I definitely closed some doors (I’m a strong perceiver on MTBI so I generally avoid closing doors), but for me that was the right choice.
May 31, 2012 at 5:52 am #253032Anonymous
Guestbc_pg wrote:…- I was immediately told to stand down as EQP and had my temple recommend taken. …
Wow. Now why does that sound so familiar to me.
Quote:The bishop was hostile and the stake president was loving – it almost felt like good cop/bad cop.
Yeah, except in my case it was the reverse rolls. My BP still wants me…ward/financial clerk was the last calling he offered me. The SP isn’t going to hear it. Actually, he did, and vetoed it, and the BP asked again, and SP sent my case up the food chain to the area authority. That was about three months ago. Haven’t heard a word since.

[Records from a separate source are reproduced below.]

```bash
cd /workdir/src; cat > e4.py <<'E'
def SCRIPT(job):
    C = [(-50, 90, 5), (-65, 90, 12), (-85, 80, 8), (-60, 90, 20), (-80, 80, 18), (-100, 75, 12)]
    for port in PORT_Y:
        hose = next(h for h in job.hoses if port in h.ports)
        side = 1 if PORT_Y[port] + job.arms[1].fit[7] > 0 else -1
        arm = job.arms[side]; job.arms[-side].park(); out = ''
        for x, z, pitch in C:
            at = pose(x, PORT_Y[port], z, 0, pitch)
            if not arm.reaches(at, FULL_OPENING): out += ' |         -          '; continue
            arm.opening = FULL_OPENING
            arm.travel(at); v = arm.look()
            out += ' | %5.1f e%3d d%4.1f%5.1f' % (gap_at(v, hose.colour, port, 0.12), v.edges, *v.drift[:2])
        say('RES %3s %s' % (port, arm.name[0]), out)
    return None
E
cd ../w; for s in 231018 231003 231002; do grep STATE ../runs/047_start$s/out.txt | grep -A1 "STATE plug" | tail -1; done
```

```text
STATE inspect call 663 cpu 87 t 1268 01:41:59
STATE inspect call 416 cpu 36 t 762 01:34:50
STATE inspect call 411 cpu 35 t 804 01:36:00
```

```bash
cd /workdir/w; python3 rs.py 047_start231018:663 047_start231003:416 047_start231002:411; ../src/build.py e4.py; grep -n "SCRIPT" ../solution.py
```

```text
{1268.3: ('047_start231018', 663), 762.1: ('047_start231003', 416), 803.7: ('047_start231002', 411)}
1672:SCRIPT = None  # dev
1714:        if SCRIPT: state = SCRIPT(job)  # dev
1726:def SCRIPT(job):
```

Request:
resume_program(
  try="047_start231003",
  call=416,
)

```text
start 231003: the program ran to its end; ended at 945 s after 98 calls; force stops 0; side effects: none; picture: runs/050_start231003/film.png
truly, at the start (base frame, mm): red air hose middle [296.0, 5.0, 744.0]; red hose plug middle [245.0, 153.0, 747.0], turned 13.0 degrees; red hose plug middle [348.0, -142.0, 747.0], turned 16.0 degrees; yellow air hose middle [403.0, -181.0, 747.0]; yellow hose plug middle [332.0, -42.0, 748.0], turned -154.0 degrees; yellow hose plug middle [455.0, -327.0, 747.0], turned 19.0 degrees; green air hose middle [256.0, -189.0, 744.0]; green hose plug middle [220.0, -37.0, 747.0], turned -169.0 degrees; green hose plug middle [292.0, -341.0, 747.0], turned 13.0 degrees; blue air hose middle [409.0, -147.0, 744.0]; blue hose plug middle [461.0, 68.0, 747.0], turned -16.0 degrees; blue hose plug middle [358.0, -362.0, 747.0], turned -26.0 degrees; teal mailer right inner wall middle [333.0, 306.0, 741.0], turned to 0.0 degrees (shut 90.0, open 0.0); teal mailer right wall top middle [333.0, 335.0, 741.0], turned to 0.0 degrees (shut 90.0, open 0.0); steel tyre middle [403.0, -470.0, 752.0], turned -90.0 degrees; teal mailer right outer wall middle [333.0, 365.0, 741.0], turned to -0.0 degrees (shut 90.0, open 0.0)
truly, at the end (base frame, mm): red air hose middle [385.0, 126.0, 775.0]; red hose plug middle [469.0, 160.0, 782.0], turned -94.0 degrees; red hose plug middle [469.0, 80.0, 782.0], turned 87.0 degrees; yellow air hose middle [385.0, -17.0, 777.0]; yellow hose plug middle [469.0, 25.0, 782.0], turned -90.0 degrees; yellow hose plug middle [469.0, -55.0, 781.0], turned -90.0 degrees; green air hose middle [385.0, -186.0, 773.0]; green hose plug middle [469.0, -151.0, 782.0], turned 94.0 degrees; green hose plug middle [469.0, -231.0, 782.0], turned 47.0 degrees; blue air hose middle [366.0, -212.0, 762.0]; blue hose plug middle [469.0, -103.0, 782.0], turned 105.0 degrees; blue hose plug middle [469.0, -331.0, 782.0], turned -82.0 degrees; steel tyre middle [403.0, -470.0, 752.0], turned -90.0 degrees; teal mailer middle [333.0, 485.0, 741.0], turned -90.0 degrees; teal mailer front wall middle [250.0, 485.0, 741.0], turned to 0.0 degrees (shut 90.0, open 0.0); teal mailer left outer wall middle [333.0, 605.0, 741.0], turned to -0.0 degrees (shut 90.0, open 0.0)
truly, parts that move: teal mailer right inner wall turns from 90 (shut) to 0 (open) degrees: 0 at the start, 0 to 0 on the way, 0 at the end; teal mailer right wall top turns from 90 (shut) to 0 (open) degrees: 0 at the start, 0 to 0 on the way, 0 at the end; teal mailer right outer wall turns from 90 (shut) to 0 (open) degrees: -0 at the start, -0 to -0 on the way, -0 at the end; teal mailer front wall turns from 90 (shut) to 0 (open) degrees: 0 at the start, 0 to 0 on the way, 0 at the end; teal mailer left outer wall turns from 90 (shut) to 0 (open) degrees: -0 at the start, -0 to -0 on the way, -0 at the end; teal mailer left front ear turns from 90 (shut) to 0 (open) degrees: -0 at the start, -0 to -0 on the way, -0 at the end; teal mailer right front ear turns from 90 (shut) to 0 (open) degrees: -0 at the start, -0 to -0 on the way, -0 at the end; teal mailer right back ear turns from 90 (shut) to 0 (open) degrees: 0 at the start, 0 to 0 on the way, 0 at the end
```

May 31, 2012 at 8:20 am #253033Anonymous
GuestKnowing how bishops/bps work and SPs work, I honestly don’t believe they script a good cop bad cop scenario in dealing with it. I just think it shows how widely different different local leaders look at things and handle things. And because of that variation, it’s usually not good to roll the dice on speaking up to them, IMO.
June 1, 2012 at 4:00 am #253034Anonymous
GuestQuote:Yeah, except in my case it was the reverse rolls. My BP still wants me…ward/financial clerk was the last calling he offered me. The SP isn’t going to hear it.
I simplified – it was actually the first counselor in the stake presidency who is also in our ward. The weirdest part was that when he came to release me he went on for like 5 minutes about how I was the best EQP the stake had ever had – it was really weird because I was thinking – you remember I just had a long discussion about how I don’t believe any of this and didn’t believe it even before you called me right?
@Heber – I very definitely agree it was not a scripted good cop/bad cop thing. It wasn’t any kind of set up at all – just a tongue in cheek expression on my part. In my case one is legitimately a great person and the other is a (no can’t use that word…no can’t use that word either…) not a very nice person.